Deuxièmement, la Chine doit accomplir davantage pour décarboner son industrie lourde, en libérant l’innovation dans les secteurs de l’acier, du ciment et des produits chimiques. Cela nécessitera une augmentation régulière des prix du carbone dans tous les secteurs industriels, idéalement jusqu’à les faire se rapprocher des niveaux européens.

Troisièmement, l’Europe doit accueillir favorablement le leadership de la Chine dans le domaine des technologies vertes, en adoptant une approche factuelle des considérations de compétitivité et de sécurité.
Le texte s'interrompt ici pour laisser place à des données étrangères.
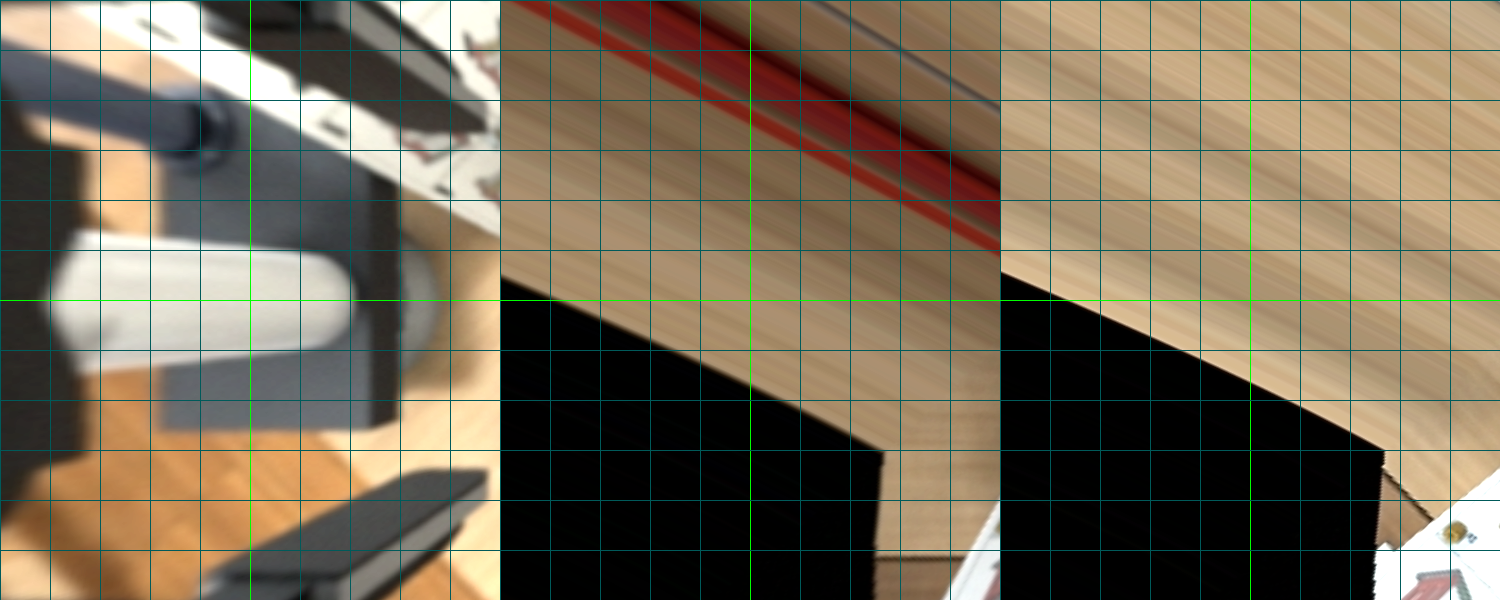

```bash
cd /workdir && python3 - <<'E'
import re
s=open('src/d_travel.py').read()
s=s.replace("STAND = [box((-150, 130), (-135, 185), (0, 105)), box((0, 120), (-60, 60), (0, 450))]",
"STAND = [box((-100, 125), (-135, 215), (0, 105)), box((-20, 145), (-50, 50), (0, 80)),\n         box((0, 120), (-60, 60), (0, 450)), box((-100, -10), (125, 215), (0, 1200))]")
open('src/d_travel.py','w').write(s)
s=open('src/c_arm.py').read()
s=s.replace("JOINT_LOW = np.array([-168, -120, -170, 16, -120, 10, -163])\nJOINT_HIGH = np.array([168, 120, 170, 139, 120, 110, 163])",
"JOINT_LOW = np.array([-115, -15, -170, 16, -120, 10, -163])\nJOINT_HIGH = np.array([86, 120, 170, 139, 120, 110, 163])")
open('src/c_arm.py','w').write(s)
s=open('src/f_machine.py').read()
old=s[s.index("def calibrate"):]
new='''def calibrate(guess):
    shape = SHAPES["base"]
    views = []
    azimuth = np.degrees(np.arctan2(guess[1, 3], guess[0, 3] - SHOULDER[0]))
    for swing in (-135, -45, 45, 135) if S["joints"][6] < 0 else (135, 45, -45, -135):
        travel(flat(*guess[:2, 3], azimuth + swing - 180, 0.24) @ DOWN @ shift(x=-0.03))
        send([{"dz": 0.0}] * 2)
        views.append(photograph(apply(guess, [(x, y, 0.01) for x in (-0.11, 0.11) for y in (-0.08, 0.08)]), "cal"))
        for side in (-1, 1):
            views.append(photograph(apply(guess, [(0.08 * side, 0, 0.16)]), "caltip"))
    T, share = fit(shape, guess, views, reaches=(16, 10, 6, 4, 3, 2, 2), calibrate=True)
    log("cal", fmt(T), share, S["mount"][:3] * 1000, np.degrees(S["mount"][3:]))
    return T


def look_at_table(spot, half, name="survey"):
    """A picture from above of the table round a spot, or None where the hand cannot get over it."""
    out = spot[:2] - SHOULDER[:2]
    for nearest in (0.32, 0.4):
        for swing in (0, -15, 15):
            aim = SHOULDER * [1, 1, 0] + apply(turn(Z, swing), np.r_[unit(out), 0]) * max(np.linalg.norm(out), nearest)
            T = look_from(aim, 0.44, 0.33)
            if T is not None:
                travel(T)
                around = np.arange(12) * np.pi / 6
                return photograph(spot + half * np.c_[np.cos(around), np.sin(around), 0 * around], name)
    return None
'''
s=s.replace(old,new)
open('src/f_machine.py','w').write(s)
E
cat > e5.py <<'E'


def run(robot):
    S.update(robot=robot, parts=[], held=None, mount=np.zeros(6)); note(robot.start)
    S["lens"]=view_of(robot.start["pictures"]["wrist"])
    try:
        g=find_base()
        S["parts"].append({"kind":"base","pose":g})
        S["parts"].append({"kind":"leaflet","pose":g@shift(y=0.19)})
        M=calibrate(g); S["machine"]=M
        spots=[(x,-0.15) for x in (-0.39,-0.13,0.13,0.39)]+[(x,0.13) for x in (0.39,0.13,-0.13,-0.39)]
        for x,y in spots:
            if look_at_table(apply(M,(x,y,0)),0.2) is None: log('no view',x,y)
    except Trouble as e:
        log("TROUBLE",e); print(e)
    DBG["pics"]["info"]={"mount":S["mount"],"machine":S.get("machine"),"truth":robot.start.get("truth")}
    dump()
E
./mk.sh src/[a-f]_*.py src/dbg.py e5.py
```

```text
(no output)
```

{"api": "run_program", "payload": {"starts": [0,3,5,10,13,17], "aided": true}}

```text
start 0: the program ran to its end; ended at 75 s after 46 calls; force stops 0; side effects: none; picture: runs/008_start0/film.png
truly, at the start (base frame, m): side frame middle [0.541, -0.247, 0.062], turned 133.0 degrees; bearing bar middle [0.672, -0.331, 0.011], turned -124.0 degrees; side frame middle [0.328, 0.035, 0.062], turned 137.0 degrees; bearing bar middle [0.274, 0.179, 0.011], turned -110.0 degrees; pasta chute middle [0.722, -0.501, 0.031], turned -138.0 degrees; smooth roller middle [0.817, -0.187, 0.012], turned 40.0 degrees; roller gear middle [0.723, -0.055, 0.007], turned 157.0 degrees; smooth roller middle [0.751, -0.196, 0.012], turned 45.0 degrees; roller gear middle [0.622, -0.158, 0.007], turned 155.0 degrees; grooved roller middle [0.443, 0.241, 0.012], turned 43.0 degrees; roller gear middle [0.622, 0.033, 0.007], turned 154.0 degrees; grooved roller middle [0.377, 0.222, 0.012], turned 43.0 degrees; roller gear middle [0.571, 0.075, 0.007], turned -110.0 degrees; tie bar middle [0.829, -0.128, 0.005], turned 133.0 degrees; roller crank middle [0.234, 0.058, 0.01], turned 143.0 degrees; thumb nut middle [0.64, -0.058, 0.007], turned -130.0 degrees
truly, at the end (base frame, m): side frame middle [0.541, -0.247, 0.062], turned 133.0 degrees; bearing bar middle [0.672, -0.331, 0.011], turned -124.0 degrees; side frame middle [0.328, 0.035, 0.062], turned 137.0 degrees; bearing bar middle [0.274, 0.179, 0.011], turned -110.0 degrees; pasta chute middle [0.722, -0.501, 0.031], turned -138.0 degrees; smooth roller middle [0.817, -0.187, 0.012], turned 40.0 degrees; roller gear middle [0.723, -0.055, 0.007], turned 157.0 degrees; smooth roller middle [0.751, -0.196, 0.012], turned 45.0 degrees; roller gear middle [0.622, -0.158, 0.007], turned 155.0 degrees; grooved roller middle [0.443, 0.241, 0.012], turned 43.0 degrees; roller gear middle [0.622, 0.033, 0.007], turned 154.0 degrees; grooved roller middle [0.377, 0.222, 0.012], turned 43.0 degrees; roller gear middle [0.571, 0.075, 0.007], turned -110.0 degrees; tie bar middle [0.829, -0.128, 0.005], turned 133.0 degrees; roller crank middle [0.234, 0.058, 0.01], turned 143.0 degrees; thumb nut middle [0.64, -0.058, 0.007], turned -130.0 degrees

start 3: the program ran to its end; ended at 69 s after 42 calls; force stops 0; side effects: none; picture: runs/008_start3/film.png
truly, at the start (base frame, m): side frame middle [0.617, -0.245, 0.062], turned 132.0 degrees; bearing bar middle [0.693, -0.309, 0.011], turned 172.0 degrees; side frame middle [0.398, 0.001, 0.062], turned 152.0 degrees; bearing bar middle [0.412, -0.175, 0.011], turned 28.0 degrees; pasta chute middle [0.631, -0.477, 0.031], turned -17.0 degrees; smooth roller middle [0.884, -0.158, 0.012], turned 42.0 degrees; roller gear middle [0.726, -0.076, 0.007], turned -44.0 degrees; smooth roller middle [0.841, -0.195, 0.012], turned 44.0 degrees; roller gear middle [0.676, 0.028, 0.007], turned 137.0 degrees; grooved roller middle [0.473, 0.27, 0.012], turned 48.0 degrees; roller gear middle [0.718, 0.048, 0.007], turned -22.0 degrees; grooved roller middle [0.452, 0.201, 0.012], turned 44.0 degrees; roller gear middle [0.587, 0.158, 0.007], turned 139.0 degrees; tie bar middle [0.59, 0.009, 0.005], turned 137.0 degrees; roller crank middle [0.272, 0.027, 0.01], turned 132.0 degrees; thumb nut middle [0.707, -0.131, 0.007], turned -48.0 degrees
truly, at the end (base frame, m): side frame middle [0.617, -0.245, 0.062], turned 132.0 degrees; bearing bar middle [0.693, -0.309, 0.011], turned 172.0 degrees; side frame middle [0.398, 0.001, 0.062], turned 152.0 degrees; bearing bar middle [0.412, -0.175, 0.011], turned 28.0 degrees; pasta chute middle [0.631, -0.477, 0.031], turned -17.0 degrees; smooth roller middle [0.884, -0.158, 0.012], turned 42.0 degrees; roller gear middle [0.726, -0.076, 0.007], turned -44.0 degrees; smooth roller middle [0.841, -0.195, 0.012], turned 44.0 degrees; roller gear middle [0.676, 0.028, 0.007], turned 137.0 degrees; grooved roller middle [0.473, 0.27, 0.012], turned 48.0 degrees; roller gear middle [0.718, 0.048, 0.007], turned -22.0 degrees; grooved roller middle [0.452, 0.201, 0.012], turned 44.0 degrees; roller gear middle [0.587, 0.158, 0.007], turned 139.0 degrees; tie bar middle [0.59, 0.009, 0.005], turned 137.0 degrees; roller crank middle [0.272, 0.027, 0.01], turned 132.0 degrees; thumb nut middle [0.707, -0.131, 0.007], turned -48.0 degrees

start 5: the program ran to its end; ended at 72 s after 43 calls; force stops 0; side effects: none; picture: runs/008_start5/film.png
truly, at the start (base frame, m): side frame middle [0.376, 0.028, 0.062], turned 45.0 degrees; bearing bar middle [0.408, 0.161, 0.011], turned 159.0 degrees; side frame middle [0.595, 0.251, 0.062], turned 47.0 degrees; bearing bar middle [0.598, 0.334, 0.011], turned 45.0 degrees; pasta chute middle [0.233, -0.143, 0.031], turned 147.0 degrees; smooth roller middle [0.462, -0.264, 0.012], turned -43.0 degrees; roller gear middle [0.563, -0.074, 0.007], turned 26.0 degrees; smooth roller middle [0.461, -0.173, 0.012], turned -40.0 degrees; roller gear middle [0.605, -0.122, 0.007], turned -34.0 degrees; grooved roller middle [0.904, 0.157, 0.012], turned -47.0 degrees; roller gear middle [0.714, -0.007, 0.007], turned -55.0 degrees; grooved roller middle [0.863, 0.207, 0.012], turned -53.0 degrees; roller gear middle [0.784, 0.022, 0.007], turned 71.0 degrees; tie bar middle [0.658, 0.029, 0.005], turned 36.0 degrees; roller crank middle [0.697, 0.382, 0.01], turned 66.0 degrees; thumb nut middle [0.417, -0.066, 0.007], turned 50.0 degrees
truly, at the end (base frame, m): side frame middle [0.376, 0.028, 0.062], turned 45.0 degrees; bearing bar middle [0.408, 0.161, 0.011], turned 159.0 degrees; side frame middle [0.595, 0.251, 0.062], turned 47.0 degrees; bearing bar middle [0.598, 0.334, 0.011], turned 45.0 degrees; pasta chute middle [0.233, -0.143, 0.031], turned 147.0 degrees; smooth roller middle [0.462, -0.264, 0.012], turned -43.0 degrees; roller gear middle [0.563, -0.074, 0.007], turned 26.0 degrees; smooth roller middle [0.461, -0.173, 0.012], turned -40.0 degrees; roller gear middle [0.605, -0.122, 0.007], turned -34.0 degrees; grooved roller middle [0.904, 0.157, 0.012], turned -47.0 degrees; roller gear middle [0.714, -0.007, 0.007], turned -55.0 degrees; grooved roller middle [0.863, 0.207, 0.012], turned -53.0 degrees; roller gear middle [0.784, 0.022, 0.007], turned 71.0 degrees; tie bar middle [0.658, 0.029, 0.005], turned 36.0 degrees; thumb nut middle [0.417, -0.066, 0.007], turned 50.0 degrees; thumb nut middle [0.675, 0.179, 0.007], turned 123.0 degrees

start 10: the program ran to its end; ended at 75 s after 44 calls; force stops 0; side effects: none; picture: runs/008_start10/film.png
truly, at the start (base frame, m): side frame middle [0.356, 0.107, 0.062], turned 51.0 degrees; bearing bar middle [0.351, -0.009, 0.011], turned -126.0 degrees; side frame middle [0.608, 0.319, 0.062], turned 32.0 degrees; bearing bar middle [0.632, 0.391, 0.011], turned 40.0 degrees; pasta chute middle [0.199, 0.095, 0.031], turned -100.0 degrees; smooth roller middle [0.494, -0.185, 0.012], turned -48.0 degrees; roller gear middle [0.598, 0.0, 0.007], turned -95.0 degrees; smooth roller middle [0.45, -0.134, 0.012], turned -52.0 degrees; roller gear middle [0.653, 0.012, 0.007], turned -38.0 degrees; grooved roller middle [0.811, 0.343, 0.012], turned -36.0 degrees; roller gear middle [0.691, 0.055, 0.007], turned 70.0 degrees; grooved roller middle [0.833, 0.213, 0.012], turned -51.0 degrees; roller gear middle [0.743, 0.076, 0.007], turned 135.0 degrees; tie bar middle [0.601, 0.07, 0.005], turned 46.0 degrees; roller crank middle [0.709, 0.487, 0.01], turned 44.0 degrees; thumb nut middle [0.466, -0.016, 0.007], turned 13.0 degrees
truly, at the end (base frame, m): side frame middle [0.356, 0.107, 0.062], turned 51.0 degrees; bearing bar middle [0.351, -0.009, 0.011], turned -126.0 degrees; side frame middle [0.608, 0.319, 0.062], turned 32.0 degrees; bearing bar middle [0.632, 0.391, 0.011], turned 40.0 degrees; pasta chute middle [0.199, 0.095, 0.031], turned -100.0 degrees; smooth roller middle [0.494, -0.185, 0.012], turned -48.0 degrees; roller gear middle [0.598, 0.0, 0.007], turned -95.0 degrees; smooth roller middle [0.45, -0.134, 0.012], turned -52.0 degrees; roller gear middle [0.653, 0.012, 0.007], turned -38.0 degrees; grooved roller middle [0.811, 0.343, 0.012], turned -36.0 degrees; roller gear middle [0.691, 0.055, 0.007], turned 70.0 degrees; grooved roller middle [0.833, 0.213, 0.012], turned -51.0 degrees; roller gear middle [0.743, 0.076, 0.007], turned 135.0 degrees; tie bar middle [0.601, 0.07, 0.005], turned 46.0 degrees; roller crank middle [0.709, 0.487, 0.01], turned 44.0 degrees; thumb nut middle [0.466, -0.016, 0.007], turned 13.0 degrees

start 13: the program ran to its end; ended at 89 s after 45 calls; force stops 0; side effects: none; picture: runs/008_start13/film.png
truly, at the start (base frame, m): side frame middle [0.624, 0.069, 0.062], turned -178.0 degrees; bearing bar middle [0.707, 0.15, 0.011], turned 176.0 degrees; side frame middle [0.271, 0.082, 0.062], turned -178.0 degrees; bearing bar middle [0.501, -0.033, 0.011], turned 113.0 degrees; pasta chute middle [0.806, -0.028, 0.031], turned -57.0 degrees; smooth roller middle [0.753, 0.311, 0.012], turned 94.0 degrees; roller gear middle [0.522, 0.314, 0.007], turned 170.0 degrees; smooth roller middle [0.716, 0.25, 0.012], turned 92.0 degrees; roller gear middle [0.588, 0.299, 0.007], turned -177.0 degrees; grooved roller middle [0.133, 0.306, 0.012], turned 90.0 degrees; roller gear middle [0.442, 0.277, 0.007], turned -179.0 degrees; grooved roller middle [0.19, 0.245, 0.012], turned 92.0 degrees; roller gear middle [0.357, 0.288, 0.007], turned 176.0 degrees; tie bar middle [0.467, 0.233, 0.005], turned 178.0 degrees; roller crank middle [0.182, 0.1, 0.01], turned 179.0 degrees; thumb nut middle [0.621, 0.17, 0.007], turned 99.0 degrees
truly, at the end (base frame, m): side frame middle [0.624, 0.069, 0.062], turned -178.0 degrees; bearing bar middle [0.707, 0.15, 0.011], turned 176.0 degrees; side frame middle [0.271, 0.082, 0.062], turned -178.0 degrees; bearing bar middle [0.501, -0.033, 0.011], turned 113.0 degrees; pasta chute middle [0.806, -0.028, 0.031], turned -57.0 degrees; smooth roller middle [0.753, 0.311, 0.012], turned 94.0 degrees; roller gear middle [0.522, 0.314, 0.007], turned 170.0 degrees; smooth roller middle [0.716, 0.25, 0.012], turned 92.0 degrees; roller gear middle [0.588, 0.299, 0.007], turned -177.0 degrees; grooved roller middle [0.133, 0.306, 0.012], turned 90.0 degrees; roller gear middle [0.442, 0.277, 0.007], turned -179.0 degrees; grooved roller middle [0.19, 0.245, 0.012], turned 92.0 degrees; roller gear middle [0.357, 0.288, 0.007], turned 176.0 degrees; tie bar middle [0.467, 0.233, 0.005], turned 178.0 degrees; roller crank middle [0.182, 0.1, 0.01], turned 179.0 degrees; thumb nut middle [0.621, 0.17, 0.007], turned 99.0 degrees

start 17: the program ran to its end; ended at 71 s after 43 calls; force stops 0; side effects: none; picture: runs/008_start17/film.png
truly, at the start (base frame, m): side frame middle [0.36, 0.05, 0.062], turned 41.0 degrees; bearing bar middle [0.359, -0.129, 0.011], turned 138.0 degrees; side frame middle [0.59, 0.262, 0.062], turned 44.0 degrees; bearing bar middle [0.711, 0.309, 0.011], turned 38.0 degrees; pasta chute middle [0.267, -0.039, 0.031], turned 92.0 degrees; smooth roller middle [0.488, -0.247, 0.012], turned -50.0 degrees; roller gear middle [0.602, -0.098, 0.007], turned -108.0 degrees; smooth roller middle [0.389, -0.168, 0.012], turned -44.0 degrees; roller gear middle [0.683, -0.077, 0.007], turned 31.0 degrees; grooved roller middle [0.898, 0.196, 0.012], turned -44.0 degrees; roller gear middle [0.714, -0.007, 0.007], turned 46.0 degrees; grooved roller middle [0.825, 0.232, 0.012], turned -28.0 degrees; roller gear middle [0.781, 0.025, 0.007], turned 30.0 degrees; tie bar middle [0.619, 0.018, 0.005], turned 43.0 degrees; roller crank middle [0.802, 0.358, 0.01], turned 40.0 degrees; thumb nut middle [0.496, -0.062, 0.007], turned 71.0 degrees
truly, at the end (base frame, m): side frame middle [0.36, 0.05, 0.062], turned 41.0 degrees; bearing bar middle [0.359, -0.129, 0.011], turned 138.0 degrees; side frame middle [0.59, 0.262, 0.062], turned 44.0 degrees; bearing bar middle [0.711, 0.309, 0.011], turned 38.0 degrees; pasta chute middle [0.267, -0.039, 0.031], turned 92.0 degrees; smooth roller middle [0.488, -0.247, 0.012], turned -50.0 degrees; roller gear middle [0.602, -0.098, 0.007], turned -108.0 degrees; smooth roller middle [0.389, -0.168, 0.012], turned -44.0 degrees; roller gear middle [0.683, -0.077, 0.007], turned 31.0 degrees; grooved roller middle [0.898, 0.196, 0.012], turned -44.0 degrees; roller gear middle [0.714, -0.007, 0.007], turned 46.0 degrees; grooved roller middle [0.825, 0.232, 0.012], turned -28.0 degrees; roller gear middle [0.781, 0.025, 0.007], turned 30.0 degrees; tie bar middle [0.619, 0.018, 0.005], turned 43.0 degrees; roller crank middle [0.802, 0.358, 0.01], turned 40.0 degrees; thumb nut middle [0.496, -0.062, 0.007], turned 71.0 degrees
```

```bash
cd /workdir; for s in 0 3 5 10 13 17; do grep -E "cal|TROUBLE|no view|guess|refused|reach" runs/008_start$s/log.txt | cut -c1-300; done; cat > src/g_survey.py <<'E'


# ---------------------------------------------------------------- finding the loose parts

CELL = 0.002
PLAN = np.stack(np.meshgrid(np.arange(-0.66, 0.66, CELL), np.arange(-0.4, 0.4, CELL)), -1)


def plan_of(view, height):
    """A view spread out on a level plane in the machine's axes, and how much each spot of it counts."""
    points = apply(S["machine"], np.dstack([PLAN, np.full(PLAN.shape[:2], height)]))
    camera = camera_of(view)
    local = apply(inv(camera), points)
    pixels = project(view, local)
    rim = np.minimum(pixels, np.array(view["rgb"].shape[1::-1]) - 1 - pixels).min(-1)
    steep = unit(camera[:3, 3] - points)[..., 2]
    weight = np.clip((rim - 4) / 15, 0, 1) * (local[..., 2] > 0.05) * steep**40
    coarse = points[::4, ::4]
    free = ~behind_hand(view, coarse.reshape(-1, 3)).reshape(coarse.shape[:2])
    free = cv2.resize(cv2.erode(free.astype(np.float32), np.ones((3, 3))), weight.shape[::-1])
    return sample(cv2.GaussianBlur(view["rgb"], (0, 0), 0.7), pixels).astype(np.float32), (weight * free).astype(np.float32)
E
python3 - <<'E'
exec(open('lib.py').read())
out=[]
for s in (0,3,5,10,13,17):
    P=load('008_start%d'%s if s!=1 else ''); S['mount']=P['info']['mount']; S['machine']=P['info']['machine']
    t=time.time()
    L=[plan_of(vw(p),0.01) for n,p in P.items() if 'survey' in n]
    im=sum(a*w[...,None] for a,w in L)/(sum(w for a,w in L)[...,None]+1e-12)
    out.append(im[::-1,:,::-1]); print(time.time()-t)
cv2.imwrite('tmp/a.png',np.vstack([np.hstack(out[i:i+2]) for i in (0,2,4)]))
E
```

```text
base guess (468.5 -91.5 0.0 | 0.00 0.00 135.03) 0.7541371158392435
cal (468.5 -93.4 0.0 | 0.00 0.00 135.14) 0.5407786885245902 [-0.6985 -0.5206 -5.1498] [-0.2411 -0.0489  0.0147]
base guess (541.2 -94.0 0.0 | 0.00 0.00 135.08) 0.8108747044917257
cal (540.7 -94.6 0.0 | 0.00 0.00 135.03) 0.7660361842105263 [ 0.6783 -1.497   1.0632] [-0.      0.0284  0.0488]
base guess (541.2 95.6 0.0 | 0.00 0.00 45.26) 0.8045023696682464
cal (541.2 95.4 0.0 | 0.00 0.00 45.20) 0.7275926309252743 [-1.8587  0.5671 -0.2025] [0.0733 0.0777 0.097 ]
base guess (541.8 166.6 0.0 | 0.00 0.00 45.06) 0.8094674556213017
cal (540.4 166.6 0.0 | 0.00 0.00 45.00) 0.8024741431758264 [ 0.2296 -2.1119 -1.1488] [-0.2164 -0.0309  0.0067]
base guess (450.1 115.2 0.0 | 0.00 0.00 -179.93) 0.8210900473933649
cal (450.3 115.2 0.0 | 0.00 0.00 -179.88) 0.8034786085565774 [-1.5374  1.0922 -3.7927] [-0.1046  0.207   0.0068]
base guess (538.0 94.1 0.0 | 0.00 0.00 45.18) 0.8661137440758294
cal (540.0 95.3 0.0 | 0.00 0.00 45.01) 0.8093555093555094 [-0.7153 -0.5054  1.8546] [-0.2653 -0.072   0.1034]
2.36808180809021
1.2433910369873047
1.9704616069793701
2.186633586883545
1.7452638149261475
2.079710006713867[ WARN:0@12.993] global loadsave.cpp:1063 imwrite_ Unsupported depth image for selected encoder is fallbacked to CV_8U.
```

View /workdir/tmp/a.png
En phase avec les recommandations de la Commission sur les transitions énergétiques, cela signifierait s’ouvrir aux importations de produits présentant un risque minimal pour les emplois européens (tels que les panneaux solaires), ainsi qu’aux investissements chinois dans des secteurs tels que les batteries et les véhicules électriques.

Enfin, l’Europe et la Chine doivent coopérer avec d’autres Etats afin de libérer les flux financiers nécessaires à l’accélération de la croissance des énergies vertes en Afrique et dans les pays à revenu faible.
Le leadership chinois en matière de technologies vertes crée une opportunité que le monde ne peut se permettre de manquer. L’Europe doit travailler avec la Chine pour concrétiser ce potentiel.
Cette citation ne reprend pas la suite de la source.